On the income disregards for lone parent families, the Deputy is right that the cost of living has gone up. I would have increased it by more if we had more money. I have every intention of continuing to do so for as long as I am lucky enough to be in this role and able to look after the most vulnerable in society. We are all aware, not just from ESRI reports but also from the physical evidence of meeting people, that the most vulnerable financially in our society are those living with disabilities and lone parent families. They are the ones who need to be supported in whatever way we can support them in the next budgetary process and thereafter until they have a good quality standard of living. I can give the Deputy a guarantee that as long as I am in this seat, that will be one of my priorities.
In particular, I want to address the issue of the 120,000 children who are living in consistent poverty. Thankfully, that figure is decreasing, but it is not decreasing half fast enough.
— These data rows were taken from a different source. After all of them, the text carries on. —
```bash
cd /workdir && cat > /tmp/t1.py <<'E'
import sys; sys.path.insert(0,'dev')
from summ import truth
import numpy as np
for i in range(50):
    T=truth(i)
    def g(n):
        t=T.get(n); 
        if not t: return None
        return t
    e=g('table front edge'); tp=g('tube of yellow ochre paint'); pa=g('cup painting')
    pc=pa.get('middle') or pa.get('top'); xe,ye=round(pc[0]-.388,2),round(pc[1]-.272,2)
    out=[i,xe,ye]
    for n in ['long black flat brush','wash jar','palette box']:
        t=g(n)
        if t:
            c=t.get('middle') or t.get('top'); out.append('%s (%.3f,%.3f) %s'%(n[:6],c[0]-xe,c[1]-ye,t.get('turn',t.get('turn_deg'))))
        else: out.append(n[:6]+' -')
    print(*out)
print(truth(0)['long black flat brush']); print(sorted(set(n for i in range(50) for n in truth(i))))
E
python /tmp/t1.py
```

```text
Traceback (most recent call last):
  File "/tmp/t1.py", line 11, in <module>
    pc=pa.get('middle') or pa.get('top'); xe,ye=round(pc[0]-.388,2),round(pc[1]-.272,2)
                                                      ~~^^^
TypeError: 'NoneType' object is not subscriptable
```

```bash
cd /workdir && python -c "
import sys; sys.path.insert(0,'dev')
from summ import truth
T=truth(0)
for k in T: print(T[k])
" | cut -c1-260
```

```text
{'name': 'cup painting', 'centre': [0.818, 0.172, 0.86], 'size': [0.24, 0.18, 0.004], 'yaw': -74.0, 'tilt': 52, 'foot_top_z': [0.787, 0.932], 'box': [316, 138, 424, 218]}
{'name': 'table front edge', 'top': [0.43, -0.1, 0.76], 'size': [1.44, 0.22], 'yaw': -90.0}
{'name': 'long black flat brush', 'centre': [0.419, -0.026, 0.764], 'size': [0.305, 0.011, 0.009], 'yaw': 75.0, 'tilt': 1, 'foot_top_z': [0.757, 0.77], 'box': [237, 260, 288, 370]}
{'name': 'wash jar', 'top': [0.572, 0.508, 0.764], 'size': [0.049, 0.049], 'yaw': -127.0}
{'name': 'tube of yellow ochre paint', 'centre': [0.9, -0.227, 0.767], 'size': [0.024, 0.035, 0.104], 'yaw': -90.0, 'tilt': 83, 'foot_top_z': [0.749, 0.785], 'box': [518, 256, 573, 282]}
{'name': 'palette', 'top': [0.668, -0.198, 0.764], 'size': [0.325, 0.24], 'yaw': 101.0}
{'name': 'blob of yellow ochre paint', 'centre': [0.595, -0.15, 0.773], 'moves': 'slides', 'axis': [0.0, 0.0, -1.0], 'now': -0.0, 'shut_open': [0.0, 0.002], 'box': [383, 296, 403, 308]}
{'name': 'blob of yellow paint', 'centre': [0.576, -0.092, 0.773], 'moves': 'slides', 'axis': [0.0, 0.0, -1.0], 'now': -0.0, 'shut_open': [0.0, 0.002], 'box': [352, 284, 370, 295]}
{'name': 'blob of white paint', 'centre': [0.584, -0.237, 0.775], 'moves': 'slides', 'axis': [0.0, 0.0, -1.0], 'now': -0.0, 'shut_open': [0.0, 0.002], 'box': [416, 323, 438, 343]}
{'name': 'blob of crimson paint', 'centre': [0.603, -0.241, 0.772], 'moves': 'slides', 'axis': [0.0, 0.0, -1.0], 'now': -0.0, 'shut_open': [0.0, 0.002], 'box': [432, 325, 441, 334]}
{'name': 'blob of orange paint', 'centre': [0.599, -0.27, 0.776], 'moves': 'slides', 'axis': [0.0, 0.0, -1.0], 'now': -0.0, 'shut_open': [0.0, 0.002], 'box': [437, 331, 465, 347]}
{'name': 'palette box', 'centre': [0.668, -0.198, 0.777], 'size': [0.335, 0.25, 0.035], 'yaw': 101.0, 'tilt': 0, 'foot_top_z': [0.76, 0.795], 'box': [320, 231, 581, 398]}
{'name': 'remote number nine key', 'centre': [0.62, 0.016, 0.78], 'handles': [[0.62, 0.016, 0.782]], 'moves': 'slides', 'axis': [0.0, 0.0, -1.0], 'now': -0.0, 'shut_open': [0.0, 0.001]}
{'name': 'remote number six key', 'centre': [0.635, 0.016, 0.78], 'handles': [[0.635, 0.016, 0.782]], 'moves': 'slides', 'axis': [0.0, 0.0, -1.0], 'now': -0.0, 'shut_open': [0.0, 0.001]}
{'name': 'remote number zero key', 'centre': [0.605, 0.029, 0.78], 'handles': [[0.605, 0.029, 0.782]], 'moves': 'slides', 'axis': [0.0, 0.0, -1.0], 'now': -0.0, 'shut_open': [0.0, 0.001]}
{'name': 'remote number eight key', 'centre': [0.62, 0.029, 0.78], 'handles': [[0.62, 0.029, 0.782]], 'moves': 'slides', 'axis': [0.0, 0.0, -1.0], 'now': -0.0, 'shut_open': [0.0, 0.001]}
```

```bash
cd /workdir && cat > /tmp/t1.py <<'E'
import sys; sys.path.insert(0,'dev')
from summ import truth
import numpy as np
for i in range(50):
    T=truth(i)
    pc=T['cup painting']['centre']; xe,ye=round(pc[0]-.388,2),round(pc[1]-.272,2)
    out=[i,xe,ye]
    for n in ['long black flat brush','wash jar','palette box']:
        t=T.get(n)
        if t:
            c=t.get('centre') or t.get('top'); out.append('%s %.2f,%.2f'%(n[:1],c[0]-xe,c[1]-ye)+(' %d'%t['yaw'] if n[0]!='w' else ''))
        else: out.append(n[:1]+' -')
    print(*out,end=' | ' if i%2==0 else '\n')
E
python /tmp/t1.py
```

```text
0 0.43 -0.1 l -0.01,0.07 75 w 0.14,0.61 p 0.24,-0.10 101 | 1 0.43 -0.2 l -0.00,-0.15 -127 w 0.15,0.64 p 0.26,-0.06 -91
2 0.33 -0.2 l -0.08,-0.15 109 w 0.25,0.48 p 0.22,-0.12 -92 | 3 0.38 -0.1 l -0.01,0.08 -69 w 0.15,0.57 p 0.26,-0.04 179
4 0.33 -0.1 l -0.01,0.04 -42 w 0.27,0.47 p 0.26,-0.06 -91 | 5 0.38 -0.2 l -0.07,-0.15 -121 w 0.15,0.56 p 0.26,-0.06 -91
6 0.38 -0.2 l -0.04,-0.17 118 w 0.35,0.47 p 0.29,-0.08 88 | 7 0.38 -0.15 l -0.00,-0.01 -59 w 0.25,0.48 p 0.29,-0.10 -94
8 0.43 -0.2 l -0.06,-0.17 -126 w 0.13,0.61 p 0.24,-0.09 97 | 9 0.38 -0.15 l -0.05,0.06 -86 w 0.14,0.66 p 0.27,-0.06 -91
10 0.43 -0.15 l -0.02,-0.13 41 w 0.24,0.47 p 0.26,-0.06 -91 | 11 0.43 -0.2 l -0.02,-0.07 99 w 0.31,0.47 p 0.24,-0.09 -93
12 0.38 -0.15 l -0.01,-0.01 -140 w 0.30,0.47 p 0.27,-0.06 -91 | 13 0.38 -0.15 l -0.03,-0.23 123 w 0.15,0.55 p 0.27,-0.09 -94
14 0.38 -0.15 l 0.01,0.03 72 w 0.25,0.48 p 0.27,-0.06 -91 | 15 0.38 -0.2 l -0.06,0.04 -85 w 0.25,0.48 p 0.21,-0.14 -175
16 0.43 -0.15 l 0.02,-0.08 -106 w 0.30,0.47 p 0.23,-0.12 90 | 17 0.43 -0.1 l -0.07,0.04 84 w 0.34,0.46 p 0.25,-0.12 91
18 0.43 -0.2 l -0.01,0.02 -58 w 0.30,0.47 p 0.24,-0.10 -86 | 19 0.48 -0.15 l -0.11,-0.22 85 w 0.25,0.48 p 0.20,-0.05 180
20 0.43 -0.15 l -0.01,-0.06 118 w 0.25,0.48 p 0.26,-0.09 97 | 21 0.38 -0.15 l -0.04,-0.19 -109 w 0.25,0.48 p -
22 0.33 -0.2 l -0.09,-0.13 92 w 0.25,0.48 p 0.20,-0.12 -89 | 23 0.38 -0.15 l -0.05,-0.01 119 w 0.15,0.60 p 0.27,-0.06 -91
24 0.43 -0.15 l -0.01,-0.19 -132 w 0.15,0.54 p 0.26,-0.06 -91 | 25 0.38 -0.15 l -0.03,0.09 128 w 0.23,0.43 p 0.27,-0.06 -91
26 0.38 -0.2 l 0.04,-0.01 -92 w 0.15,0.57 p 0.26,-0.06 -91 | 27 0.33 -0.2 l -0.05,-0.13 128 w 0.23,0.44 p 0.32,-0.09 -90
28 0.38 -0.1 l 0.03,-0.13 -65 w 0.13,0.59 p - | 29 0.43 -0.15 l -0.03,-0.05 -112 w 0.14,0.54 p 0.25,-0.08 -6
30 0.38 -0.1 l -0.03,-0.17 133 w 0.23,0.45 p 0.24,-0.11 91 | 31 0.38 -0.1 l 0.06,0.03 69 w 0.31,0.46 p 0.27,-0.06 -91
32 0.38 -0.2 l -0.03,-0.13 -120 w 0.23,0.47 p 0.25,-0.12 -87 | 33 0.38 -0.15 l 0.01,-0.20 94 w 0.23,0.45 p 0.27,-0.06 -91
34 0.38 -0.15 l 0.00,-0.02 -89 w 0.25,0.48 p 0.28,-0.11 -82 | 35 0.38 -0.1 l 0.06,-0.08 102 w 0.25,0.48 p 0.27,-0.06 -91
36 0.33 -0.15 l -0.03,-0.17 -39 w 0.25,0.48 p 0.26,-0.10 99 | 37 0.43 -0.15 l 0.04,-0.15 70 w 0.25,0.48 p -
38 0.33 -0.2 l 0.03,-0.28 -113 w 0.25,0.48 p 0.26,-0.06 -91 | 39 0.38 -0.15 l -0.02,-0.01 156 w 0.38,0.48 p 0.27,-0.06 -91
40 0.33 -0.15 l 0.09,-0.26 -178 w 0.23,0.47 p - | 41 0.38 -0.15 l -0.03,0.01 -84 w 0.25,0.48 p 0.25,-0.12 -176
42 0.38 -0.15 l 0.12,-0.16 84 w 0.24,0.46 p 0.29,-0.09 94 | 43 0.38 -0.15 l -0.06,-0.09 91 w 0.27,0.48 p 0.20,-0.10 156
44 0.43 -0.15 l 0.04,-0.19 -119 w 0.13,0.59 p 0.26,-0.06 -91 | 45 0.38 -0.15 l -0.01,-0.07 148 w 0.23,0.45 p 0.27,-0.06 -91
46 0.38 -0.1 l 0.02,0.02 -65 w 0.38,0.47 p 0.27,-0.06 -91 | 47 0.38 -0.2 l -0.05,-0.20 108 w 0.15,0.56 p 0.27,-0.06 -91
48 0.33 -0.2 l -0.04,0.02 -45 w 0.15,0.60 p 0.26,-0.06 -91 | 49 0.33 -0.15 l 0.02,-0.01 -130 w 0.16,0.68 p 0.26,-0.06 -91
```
On youth unemployment, we will be introducing a new scheme later this year for the under 26s. As it will be on a voluntary basis, no one will be made to join it. There will, however, be a large uptake, given the type of scheme that it will be. I am looking forward to launching it in the next year in the light of the response we are receiving.
I will disagree with Deputy Bríd Smith who I know will disagree with me on the issue of changing the payments. We are not asking anyone under 25 years of age to live on a lower payment than others. They have the option of returning to training, taking courses and upskilling, for example, to become carers. There are a variety of means for them to increase their payments to what they could be were they jobseekers over 26 years of age, if that is what they want. I make no apologies for not wanting people younger than 26 years to be on the dole. I want them to be working, which is why we are aggressively working via JobPath with young people who have spent more than 12 months on the live register. We are finding them jobs.